Le roman raconte l’histoire de cette adolescente qui se laisse capturer par son professeur de littérature qui l’invite d’abord à consigner toute son intimité dans un journal intime, qui n’aura rien d’intime puisqu’elle devra le lui donner. Or, tout ceci est provoqué par la voix d’Andre Harrow, laquelle vient s’inscrire là où les mots du père ont manqué. Cette voix chaude et suave agit comme un philtre sur Gillian qui entretient à partir de ce moment une confusion des rôles entre son père et son professeur. « Mr. Harrow was reading to us. In his low, gravelly voice like a rough caress »vii. La voix de l’un ayant remplacé les mots manquants de l’autre, Gillian ose alors laisser revenir le fantasme du meurtre du père : « My father I hated, I wish might die. Of a heart attack, quickly, to spare Mother and me shame. »viii La syntaxe de Gillian, quant à elle, est très affectée par cette perte de père et de repères : nombre de phrases très courtes contribuent à créer une atmosphère étouffante, renforcée encore par de nombreuses phrases nominales qui déconnectent ce qui est dit de tout sujet et de toute temporalité, abolie par l’absence de conjugaison.

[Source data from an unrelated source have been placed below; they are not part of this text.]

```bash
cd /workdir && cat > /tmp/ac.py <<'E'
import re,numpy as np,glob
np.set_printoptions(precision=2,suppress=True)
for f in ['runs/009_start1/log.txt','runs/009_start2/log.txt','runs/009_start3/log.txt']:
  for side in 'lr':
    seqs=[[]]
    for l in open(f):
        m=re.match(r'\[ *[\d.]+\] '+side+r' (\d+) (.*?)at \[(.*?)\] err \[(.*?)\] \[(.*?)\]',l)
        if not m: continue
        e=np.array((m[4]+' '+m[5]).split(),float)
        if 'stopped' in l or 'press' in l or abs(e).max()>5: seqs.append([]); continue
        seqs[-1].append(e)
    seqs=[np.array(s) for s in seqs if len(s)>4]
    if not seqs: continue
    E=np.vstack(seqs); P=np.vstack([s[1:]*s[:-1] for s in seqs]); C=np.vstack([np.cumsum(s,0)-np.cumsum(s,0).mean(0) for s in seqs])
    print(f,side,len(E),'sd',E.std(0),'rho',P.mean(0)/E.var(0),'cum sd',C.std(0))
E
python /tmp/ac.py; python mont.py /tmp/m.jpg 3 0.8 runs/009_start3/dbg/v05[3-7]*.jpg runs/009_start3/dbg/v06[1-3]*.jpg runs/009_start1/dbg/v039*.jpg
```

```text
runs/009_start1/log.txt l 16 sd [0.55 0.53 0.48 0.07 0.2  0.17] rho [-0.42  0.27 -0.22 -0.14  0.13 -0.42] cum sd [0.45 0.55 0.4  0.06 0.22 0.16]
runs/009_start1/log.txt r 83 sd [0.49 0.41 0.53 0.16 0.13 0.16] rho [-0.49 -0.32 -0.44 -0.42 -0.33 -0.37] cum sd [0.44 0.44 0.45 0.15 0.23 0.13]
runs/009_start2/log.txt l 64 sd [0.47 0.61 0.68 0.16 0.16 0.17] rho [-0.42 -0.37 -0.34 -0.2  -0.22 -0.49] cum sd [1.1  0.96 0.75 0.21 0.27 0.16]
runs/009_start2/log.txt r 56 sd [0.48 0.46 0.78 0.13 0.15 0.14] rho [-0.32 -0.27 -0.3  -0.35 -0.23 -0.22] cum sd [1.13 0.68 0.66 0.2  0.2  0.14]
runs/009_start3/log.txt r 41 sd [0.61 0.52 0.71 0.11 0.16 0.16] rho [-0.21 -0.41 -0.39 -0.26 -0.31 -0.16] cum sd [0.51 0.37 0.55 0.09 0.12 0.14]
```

Paula, l’héroïne de Nancy Huston, est, elle aussi, placée sous le signe de Cronos. Le roman en effet s’ouvre sur la mort et l’inhumation du grand-père. Il s’agit de l’enterrement d’un grand-père qui ne laisse aucune trace. Paula n’hérite de rien sauf d’une ébauche de livre, constituée de quelques feuillets. Ces quelques pages vont faire remonter un certain nombre de souvenirs, quelques un parmi eux seront de vrais souvenirs, les autres devront être de pures fictions, car Paula va écrire entre les fragments laissés par Paddon, pour constituer une histoire nécessaire à la place de l’histoire manquante.

Le lecteur ne connaît pas le nom de Paula, et pourtant elle a probablement hérité du nom de son grand-père puisqu’elle n’a pas de père, lequel patronyme est violemment commenté lors d’une scène que Paula raconte entre bribes de souvenirs et long pans de reconstruction. Le père de Paddon avait rassemblé un cheptel conséquent de chevaux et de taureaux, et sa renommée s’étendait grâce à la marque « S-comme-Sterling ». Paula confond dans son récit les bêtes marquées et le bébé Paddon, probable spectateur d’une séance de marquage des bêtesix. Dès ce passage de l’incarnation de la lettre, le nom apparaît comme une condamnation. Mais ce premier mot, ce premier signifiant se transmet, en raison de la faiblesse de Paddon, par la voie matrilinéaire. Après la violence virile, c’est donc la carence paternelle qui s’exprime le plus fortement et la transmission du Symbolique qui pose problème. La famille ira en effet de violences en trahisons et en événements minables, jusqu’à ce que Paula décide que cette lignée de femmes dont elle est la dernière, cesse d’être dévorée, en écrivant entre les fragments de Paddon pour donner sinon un nom, en tout cas une histoire à la famille.
Paddon est aussi un grand-père dévoré par Cronos mais qui n’a pas su se soustraire à cette dévoration. Il est professeur d’Histoire mais ses illusions historiques vacillent et tout le mythe du père fondateur du Nouveau Monde s’écroule, l’empêche de travailler, d’écrire et de parler. Dévoré, Paddon souhaite se vouer à l’écriture mais ne produira jamais un texte complet ni élaboré. L’objet de sa recherche est « la relativité et ses implications pour la conception moderne du temps […] l’idée selon laquelle le temps dépendrait de l’observation humaine »x bref, des orientations un peu « vaseuses » comme les qualifie la narratrice, obsédées toutefois par le concept de temps, Kronos en grec. Comment se sortir pour ces personnages comme pour tant d’autres, des rets de leurs tuteurs dévorants ? Magnus est dévoré, muet et n’a pas de nom, Gillian privée de père se voue à un ogre et devient anorexique, Paula, marquée du « S comme Sterling », entreprend de colmater la brèche avec des fictions, pour que cesse la malédiction.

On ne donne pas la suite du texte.